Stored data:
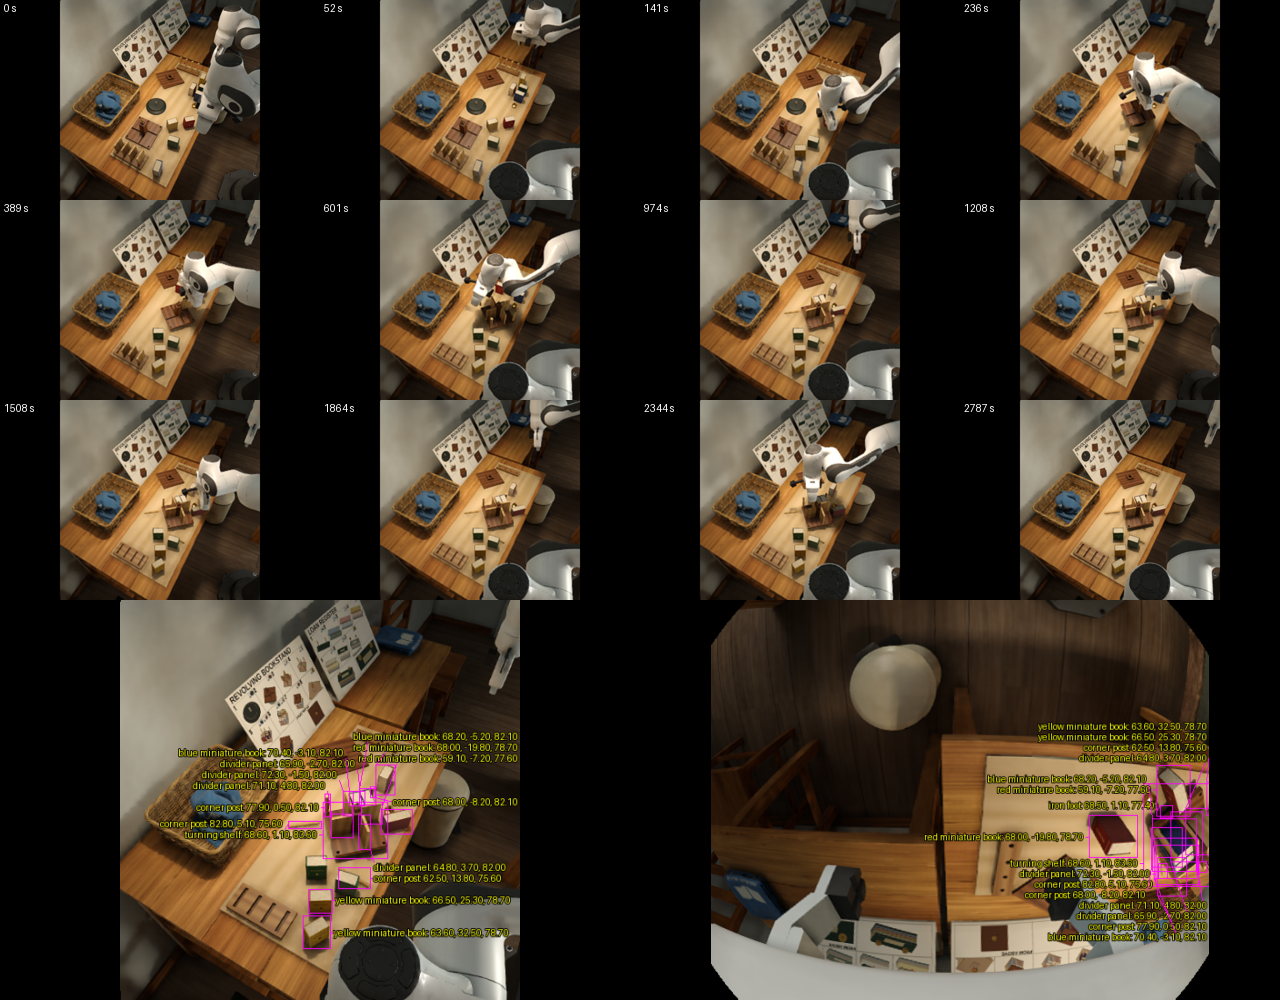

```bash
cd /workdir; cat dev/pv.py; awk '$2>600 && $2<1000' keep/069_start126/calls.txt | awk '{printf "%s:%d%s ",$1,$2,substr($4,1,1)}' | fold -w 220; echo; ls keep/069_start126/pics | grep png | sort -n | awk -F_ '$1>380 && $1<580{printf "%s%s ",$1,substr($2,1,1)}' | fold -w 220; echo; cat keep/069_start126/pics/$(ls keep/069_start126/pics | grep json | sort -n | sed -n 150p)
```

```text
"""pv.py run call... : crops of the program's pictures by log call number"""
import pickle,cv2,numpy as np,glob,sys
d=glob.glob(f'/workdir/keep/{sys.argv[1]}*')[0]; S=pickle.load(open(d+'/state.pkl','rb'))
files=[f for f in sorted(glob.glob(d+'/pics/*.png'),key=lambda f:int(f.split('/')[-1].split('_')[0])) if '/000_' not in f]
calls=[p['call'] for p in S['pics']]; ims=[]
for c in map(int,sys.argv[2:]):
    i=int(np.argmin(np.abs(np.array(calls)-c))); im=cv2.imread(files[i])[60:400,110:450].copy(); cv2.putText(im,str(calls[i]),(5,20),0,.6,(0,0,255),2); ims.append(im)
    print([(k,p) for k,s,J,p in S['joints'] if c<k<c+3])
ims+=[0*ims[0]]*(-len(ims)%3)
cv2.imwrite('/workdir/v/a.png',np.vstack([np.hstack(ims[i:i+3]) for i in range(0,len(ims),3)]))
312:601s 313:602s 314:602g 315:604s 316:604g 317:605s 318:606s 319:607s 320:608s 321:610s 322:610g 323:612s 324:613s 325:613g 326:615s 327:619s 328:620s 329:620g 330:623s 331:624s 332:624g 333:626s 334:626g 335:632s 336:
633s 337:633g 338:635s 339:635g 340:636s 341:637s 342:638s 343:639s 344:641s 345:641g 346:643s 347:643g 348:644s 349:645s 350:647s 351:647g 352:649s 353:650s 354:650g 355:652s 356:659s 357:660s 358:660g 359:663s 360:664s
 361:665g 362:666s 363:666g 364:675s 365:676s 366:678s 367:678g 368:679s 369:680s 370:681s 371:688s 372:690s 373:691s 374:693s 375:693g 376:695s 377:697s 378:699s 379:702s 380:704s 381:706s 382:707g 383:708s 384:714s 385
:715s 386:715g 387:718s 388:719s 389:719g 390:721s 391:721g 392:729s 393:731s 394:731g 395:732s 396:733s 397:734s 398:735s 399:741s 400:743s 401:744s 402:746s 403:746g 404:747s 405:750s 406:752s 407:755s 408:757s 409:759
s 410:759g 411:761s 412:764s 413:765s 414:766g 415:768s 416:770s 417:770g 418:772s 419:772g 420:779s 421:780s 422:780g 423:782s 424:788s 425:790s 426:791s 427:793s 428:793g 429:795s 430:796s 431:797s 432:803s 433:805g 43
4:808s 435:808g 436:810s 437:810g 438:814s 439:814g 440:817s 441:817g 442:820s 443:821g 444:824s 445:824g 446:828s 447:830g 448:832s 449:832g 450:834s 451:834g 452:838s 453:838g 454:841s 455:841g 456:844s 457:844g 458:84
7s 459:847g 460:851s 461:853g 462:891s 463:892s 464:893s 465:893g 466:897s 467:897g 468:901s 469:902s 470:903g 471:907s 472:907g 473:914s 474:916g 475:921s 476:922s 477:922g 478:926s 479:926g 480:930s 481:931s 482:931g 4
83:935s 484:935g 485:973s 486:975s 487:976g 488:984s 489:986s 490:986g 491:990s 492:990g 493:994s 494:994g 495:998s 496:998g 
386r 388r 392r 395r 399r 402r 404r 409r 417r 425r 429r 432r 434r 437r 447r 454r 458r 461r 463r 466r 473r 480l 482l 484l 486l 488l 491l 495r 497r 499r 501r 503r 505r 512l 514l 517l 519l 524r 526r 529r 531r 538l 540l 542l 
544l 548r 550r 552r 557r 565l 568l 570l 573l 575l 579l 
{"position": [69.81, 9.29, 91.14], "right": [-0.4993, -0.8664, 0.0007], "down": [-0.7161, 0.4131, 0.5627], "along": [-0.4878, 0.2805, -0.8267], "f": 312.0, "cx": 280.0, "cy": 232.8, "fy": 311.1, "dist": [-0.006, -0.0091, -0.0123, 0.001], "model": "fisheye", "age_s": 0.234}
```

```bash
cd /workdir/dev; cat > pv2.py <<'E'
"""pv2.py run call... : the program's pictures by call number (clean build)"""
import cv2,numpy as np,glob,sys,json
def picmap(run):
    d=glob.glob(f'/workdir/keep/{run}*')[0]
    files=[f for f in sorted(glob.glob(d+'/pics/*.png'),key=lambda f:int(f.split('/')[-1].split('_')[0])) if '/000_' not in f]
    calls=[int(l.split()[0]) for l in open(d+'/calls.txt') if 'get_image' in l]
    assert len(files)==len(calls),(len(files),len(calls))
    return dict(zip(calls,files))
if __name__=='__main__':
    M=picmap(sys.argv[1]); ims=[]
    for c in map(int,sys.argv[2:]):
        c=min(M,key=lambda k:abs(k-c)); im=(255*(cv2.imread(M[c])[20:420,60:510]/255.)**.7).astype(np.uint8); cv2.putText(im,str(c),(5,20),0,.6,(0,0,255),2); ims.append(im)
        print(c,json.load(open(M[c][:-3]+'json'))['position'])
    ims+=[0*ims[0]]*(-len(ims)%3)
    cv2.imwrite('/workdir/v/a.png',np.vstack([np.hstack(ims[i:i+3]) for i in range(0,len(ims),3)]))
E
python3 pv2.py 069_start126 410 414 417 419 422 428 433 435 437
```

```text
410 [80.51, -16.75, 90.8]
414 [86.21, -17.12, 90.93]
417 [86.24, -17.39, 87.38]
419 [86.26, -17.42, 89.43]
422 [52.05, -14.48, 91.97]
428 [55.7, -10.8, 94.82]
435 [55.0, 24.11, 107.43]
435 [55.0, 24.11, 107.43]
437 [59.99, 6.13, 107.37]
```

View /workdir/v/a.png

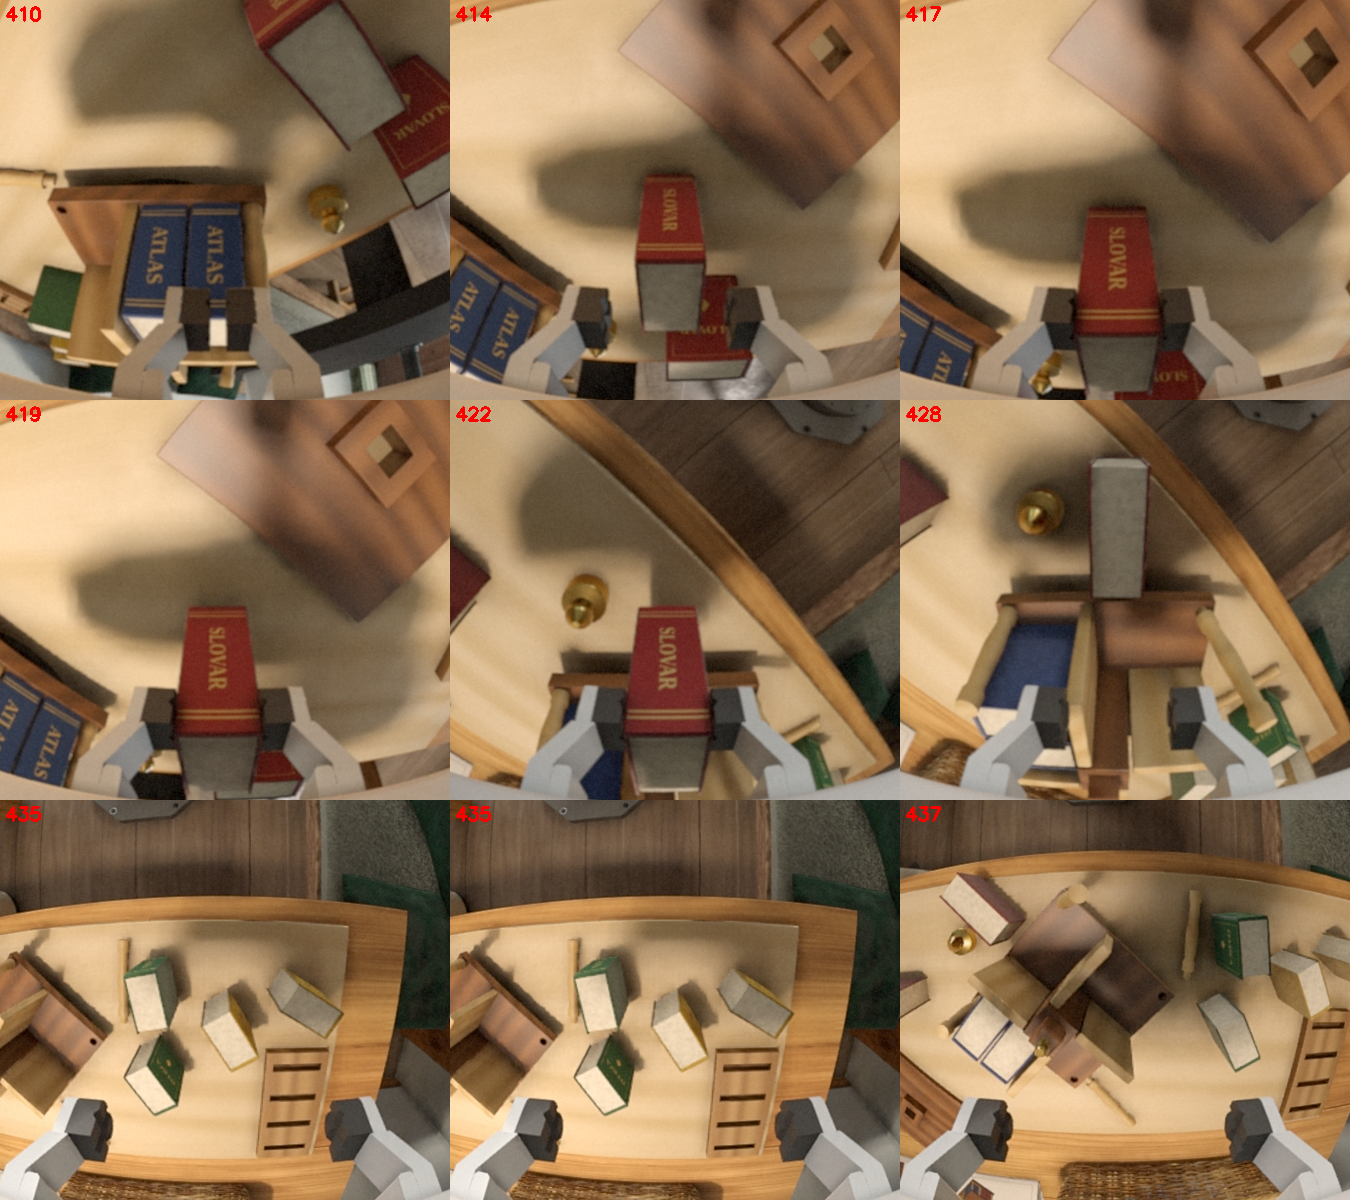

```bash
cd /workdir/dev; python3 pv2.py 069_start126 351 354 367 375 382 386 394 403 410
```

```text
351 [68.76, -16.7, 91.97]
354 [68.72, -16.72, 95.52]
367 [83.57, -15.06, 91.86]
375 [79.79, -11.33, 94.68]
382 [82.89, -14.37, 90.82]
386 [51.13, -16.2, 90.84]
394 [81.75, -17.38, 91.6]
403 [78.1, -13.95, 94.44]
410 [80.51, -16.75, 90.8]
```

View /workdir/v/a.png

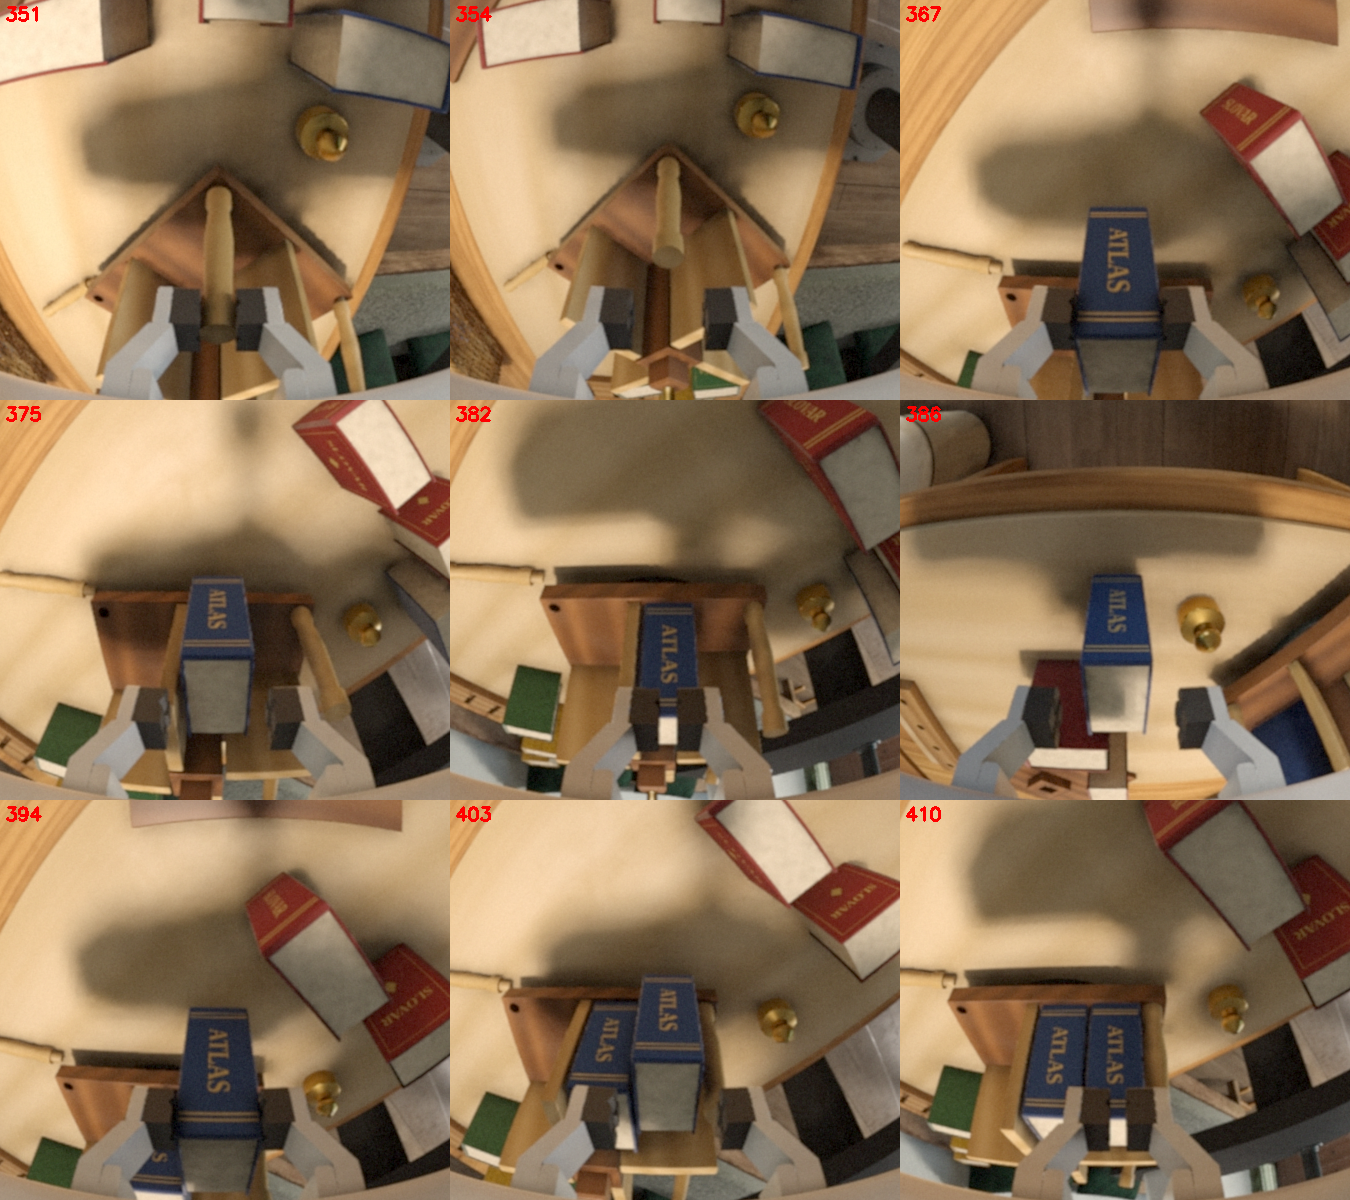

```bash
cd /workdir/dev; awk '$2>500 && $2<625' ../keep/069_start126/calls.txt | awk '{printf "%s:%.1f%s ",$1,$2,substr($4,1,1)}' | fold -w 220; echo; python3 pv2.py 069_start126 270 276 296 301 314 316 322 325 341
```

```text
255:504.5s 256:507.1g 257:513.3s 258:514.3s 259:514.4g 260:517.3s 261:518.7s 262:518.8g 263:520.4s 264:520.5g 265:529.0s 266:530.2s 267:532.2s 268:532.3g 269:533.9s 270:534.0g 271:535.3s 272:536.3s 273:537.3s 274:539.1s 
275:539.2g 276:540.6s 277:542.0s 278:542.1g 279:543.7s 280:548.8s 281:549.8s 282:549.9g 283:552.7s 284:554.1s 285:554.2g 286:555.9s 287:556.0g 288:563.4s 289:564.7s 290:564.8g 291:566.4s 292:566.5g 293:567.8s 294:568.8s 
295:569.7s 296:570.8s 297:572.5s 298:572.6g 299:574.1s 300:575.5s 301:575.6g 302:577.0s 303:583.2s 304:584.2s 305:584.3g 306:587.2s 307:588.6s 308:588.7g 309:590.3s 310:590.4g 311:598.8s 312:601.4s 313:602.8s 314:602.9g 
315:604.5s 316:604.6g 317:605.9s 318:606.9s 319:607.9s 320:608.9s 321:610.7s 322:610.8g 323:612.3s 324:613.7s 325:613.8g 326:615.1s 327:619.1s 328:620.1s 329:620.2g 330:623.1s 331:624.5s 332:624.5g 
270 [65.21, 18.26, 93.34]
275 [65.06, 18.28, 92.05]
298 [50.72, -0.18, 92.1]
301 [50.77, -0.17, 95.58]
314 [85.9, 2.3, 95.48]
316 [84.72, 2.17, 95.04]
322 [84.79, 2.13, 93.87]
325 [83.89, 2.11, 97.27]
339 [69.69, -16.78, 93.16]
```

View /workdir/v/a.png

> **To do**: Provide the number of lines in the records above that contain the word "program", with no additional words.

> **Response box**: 2